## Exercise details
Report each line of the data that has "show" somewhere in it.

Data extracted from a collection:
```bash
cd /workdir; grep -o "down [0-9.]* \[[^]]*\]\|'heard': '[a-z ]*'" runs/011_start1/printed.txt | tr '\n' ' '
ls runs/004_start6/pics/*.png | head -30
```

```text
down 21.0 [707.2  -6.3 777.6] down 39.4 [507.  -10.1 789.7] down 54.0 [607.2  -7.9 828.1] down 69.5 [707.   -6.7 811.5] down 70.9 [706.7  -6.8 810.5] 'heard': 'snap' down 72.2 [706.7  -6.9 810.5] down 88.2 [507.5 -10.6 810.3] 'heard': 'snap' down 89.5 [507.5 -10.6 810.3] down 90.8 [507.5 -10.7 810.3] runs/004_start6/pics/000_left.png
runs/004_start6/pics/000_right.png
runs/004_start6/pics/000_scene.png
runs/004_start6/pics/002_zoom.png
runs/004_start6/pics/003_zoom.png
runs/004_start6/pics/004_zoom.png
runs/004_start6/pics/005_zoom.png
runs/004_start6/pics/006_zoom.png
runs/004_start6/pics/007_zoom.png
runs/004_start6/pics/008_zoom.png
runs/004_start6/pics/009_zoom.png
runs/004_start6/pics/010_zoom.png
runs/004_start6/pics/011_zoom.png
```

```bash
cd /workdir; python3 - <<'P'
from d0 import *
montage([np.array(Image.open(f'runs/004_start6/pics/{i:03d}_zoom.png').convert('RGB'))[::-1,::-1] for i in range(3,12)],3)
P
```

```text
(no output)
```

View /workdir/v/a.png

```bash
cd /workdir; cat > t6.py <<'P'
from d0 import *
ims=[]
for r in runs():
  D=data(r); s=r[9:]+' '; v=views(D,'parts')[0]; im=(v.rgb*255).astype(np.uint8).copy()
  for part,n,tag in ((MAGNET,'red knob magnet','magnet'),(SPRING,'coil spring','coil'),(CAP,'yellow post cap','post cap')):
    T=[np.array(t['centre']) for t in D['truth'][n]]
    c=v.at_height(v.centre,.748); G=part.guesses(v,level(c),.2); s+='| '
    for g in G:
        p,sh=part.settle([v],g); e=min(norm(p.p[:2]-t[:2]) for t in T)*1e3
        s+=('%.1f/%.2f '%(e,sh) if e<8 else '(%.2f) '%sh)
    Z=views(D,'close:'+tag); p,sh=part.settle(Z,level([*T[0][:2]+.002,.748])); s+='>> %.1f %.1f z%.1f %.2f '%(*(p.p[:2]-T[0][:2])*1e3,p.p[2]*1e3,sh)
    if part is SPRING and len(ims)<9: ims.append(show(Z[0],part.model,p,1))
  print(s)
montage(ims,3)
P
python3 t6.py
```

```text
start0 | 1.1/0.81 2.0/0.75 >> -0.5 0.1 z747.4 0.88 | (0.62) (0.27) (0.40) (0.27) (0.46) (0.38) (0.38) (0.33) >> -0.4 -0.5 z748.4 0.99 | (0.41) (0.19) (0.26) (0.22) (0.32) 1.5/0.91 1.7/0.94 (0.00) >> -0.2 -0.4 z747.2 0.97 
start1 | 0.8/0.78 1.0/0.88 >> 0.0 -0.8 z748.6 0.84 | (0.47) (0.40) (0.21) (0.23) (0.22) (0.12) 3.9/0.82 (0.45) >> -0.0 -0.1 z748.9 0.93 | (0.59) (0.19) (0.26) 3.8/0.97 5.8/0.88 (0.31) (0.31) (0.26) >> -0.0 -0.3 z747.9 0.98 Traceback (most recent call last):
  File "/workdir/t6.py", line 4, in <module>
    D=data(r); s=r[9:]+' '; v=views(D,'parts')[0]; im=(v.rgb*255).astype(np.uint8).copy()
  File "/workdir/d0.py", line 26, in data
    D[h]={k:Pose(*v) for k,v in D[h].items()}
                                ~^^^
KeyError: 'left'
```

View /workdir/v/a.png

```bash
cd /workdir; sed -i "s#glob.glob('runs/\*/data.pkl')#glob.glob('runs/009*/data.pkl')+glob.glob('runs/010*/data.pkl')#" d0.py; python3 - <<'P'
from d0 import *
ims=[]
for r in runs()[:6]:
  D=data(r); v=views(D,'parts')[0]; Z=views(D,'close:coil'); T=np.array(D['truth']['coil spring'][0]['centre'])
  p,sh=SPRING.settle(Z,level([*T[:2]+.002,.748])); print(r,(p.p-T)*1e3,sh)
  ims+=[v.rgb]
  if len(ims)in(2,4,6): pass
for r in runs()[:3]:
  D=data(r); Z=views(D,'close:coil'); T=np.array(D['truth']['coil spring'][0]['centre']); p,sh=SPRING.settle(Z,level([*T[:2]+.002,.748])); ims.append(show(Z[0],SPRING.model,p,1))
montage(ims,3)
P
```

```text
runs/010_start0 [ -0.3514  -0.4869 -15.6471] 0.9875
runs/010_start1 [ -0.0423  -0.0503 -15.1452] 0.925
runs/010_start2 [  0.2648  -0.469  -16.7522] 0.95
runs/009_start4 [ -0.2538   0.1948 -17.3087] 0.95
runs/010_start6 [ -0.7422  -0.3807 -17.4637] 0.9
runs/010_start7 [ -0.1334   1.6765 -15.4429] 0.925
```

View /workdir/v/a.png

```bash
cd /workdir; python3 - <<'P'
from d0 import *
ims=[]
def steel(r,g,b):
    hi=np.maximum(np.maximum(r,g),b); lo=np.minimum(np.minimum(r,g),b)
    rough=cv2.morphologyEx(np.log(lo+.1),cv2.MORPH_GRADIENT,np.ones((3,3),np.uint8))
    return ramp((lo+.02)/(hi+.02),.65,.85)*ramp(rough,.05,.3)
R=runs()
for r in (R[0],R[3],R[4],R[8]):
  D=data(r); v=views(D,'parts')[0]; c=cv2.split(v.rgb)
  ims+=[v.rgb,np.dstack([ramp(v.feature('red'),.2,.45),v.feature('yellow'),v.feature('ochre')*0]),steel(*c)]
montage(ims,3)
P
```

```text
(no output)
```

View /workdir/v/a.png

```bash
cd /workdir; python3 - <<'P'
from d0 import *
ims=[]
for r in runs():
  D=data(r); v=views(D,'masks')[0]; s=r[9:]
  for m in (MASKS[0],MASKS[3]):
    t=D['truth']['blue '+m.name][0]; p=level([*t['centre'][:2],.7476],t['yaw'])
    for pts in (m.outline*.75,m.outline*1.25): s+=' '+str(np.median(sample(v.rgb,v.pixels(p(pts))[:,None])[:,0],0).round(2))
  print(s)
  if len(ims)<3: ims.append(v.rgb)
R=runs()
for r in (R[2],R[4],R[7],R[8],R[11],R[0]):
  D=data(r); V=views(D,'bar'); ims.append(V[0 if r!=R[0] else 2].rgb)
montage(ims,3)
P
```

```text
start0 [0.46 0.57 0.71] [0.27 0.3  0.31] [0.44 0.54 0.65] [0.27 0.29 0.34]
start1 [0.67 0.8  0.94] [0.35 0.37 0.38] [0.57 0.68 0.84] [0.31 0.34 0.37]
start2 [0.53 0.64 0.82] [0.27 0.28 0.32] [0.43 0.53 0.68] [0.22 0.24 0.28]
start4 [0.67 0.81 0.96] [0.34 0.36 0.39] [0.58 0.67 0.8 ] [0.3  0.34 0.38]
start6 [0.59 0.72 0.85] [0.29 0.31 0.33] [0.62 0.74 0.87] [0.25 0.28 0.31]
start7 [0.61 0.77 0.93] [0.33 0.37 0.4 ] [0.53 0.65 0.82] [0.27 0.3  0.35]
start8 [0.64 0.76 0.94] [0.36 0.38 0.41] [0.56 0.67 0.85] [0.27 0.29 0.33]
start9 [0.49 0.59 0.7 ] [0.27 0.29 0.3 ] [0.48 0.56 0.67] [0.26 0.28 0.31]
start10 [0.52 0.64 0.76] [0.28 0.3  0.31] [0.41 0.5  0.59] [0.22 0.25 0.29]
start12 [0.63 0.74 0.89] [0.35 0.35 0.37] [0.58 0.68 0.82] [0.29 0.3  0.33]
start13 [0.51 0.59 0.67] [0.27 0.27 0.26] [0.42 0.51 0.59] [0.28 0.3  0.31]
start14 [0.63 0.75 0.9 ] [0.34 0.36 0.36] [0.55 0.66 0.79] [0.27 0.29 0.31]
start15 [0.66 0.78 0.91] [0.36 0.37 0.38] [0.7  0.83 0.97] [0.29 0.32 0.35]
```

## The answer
    if part is SPRING and len(ims)<9: ims.append(show(Z[0],part.model,p,1))
  D=data(r); Z=views(D,'close:coil'); T=np.array(D['truth']['coil spring'][0]['centre']); p,sh=SPRING.settle(Z,level([*T[:2]+.002,.748])); ims.append(show(Z[0],SPRING.model,p,1))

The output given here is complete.